Over the past few decades, the prevalence of myopia has significantly increased, especially in East and Southeast Asian countries, where the prevalence of myopia in school leavers is now around 80%. The risk of myopia related complications such as myopic macular degeneration, retinal detachment, cataract, glaucoma, visual impairment and blindness, all increase with increased severity of myopia without any safe threshold of myopia for any of its known ocular complications.
Various specially designed contact lenses and spectacle lenses has been developed to prevent myopic progression. The Orto-K treatment contact lenses are worn during the night to decrease the corneal refractive power so that during the day you can see far without optical correction. Peripheral hyperopic refraction is assumed to increase the progression of myopia. To correct the relative peripheral hyperopic refraction various contact lenses and glasses have been developed so that the central myopic refractive error is fully corrected and the peripheral refraction corrected to the direction of hyperopia in relation to the central correction.

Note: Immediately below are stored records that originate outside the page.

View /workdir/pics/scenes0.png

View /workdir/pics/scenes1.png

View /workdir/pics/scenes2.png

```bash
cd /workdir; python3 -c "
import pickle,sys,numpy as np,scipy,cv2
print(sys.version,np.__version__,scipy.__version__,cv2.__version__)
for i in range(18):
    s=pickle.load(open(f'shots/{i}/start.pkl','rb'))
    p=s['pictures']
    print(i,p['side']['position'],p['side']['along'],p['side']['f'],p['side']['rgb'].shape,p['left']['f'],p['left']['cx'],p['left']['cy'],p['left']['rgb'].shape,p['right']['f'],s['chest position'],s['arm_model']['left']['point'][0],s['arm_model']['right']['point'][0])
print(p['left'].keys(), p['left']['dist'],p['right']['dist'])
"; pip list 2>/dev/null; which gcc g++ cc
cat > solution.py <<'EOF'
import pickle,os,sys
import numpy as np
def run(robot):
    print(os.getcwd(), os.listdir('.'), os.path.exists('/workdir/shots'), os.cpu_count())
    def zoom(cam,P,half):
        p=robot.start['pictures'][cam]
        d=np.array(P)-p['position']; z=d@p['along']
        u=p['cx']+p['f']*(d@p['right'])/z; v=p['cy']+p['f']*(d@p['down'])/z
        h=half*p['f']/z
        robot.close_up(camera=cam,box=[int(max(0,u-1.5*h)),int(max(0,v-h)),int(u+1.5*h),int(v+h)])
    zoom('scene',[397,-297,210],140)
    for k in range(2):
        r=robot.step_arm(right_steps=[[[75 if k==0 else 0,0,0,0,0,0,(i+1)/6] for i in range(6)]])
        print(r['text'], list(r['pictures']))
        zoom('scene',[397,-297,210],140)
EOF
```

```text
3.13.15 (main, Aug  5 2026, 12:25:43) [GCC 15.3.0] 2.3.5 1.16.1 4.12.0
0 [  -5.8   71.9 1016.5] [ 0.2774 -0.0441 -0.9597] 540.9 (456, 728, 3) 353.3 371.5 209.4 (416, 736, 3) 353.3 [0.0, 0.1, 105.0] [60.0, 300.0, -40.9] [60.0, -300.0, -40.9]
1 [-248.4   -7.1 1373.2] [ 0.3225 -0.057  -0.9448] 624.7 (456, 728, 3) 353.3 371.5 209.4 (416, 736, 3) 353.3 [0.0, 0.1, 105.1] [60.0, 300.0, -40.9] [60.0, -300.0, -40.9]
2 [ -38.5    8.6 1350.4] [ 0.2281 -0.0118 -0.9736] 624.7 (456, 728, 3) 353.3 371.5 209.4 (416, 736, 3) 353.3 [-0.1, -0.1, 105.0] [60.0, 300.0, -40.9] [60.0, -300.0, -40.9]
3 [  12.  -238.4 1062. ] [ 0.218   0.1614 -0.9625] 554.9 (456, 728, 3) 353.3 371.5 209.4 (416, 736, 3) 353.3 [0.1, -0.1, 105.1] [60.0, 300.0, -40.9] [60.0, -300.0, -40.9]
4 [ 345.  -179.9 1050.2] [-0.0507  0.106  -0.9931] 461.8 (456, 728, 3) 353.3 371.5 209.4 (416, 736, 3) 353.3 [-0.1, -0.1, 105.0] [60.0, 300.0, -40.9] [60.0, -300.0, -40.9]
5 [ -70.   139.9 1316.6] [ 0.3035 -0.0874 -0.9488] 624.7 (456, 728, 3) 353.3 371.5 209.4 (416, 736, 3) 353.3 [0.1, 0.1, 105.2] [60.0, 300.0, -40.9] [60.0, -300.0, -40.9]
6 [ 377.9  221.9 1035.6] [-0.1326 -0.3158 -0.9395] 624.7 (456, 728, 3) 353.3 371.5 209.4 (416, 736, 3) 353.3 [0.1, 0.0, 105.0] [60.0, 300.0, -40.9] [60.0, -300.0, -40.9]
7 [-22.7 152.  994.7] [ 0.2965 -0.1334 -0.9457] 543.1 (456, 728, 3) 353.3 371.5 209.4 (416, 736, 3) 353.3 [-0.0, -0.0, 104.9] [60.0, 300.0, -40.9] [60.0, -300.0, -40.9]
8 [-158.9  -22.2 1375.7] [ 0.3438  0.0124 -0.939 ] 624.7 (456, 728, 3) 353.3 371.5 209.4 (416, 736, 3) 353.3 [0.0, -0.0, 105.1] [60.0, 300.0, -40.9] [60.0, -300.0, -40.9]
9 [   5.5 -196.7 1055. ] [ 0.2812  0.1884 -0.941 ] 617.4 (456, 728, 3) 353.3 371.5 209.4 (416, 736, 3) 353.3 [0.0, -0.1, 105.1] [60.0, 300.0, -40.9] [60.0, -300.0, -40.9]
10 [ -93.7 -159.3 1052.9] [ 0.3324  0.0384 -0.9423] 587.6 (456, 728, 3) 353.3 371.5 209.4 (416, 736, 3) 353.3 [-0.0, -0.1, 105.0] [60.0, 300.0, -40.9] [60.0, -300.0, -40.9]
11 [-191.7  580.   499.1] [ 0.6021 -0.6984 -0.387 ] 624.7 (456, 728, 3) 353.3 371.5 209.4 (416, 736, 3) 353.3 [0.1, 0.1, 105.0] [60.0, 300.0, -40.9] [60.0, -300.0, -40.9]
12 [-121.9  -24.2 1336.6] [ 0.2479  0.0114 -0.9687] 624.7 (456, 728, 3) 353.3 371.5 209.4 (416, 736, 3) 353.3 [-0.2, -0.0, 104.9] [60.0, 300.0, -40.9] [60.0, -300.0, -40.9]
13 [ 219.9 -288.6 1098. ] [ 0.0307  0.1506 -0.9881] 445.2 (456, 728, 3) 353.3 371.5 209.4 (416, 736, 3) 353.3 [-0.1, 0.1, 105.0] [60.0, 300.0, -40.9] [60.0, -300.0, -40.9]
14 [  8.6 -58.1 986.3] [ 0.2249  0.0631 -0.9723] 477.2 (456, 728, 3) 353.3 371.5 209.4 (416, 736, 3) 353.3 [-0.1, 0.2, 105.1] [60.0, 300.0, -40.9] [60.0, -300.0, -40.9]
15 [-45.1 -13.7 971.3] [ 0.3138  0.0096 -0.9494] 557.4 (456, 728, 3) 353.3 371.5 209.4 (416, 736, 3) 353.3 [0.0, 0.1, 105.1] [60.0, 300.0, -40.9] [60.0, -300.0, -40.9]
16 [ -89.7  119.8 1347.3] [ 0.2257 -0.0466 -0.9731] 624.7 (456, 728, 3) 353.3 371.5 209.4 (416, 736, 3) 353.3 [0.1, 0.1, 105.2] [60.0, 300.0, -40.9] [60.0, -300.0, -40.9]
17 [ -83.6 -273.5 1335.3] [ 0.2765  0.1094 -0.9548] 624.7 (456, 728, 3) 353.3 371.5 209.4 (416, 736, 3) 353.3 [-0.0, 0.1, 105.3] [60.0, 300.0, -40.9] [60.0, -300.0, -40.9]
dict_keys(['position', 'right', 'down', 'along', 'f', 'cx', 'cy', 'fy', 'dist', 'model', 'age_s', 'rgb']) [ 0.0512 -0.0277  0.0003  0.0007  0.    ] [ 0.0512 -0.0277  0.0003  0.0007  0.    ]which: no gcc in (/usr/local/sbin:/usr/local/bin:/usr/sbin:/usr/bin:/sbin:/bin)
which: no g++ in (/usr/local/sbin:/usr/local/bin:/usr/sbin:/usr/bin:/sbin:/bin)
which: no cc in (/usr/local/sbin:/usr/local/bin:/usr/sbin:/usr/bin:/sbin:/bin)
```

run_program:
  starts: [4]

The main aims this presentation is to highlight the chalenges, related to conducting and reporting these studies, and with a few examples show differences between statistically significant and in practice significant treatment benefits.
There is a large individual variation in the progression of myopia. Progression of myopia in two same aged myopics with the same myopia can significantly differ from each other. Myopia progresses generally more in the early stages. The most significant factors causing variation in myopia progression are parental myopia, time and intensity spent on near work, time spent outdoors, age of myopia onset, and change in refraction prior to the myopia examination point. Especially the wide range range in baseline refraction and age at the beginning of the research intervention makes reliable randomization challenging. Comparability would be improved if the randomisation to the treatment and control group could be carried out for example half or one year before beginning the treatment intervention. In this way, the potential effects of the natural progression of myopia in study groups could be taken into account.
The the difference between treatment and control groups are often reported as percentage benefit, which actually does mean much. For example 50% benefit of treatment can be received from refraction canges 0.1 D vs 0.2 D, which is practicaly nothing or 1.0 D vs. 2.0. It is also important to report in what period of time the benefit of treatment occurs and when the treatment is no longer beneficial, instead of reporting about sustained benefit, when the changes between the groups do not change.
Before new therapies are generally introduced, several independent studies on the benefits and potential harms and complications of treatments shuld be conducted with sufficiently large datasets.
The presentation discusses, with some practical examples, in more detail about these and other factors potentially affecting on the reliability of clinical studies about myopia treatment.